A Werner Herzog movie can go either way, and there’s always hope that even a failure can be magnificent. It wasn’t promising to learn that the U.S. cut of Queen of the Desert would be shorter than the one screened in Berlin, so I already steeled myself for the latter variety. Unfortunately Queen of the Desert is the worst kind of bad. It’s just boring. It’s taken me so long to compose my thoughts, this review has become my own personal Fitzcarraldo.

Gertrude Bell (Nicole Kidman) was instrumental in mapping the Middle East and defining the regions we know today. I learned that from Wikipedia because in the movie I couldn’t figure out the significance of Bell going from sultan to sultan in the Sahara. She gives gifts to each sultan she meets but the extent of her diplomacy is left to the imagination.

The men in Bell’s life seem just as random. Henry Cadogen (James Franco) is an early love, but when he introduces himself, it sounds like Franco is saying “turducken.” He disappears so unceremoniously, we have to take the film’s word for it that Bell is heartbroken. They never had any chemistry.

Bell has a dalliance with married man Charles “Richard” Doughty-Wylie (Damian Lewis) that continues to permeate her desert journey. So, was Gertrude Bell only defined by the men in her life? The suitors who gave her gifts and the sultans she sweet talked? Robert Pattinson is the only one who makes sense as T.E. Lawrence. At least it seems like he’s playing the historical figure, as little screen time as he has, and maybe paying homage to the famous biopic of his character.

It spans 23 years and no one ages.

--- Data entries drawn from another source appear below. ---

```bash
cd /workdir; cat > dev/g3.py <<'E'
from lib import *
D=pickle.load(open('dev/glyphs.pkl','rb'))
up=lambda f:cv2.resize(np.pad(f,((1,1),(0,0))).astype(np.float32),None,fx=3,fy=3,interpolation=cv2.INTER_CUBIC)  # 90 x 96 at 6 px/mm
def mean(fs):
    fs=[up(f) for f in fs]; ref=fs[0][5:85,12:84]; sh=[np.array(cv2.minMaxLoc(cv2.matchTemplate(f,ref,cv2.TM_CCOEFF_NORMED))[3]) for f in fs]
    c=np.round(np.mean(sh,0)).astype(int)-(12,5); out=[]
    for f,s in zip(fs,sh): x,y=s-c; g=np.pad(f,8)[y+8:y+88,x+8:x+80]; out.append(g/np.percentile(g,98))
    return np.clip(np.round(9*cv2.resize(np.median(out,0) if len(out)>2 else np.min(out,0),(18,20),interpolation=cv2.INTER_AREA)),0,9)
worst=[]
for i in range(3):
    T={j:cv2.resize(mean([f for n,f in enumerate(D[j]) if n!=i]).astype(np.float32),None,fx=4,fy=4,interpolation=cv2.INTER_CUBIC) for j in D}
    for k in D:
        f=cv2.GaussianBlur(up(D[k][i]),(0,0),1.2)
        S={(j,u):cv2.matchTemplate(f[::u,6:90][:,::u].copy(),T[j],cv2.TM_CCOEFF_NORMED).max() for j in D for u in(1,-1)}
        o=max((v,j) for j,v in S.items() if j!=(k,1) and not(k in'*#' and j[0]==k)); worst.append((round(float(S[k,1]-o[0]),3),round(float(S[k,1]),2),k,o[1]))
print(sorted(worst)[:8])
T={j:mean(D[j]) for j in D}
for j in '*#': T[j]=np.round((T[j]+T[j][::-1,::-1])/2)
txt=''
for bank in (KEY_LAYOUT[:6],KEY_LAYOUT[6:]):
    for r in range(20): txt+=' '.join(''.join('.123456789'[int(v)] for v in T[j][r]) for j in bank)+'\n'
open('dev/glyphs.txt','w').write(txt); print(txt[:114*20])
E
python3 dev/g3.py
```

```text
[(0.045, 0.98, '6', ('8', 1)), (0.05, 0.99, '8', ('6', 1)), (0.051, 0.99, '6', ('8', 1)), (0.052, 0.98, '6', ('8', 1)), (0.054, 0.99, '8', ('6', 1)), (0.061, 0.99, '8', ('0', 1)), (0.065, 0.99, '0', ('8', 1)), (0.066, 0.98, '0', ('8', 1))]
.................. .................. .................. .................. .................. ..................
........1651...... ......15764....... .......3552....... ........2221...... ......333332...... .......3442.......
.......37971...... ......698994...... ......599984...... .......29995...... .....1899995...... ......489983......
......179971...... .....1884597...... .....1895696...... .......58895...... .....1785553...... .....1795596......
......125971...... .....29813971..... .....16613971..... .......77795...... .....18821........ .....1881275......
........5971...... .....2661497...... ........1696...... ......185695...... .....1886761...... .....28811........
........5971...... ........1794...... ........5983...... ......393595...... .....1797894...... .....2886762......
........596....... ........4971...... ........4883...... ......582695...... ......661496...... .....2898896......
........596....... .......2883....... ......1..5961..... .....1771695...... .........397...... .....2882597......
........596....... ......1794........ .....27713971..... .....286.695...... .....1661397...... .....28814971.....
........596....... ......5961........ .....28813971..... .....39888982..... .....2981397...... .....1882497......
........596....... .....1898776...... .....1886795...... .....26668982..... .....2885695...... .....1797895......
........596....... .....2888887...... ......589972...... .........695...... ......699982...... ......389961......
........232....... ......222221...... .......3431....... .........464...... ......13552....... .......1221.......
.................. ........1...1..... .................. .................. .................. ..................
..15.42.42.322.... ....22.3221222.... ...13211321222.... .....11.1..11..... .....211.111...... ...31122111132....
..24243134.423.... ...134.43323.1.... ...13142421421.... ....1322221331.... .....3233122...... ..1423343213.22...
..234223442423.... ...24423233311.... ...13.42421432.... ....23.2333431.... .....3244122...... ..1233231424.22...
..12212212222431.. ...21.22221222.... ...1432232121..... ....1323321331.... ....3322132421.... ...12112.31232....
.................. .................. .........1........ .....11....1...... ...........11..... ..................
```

Granted, when it begins in 1898, Bell is much younger than Kidman. It’s suspension of disbelief, but could we not at least get a gray hair in 1920?

We get sweeping shots of the desert, but it’s digital and appears flat and lifeless, even when we see the wavy heat blur. Kidman’s sheer white bathing gown clings to her breast in what is surely a seductive shot out of context.

The U.S. cut fades to black a lot. Maybe that’s where they made cuts from the long version, but it only draws attention to itself. Why not just cut to the next scene? It only draws attention to the fact that wait, we’re fading to black already but we haven’t seen anything yet.

It’s an incompetent movie on a superficial level, but when Herzog’s politics become not so subtly apparent, it’s even more ridiculous. Churchill is portrayed as a buffoon, and a series of text epilogues confirms what Herzog really thinks. I’m all for filmmakers using art to forward their political agenda. Oliver Stone is great at it, and at its best the movie still works if you disagree with the politics. Here, the politics are an addendum to a mismanaged history lesson, so it fails to convey what Gertrude Bell did and it’s a polemic that seems to come out of nowhere.

Queen of the Desert is not Herzog’s Lawrence of Arabia, and it’s not even Fitzcarraldo in the desert. There’s no one clear task like dragging the boat. Since he can’t convey its own politics narratively, Herzog resorts to stating them blatantly in on screen text. Big name actors, costume drama and epic landscapes are not enough to make a historical biopic. It was such a compilation of nothing that I remained in bewilderment on the drive home, unable to express any thought other than “God dammit.” Maybe that’s why it took me so long to even approach this review. I can’t remember another time I had to describe nothing. I’m sure it’s happened, but that was the Fitzcarraldo of reactions.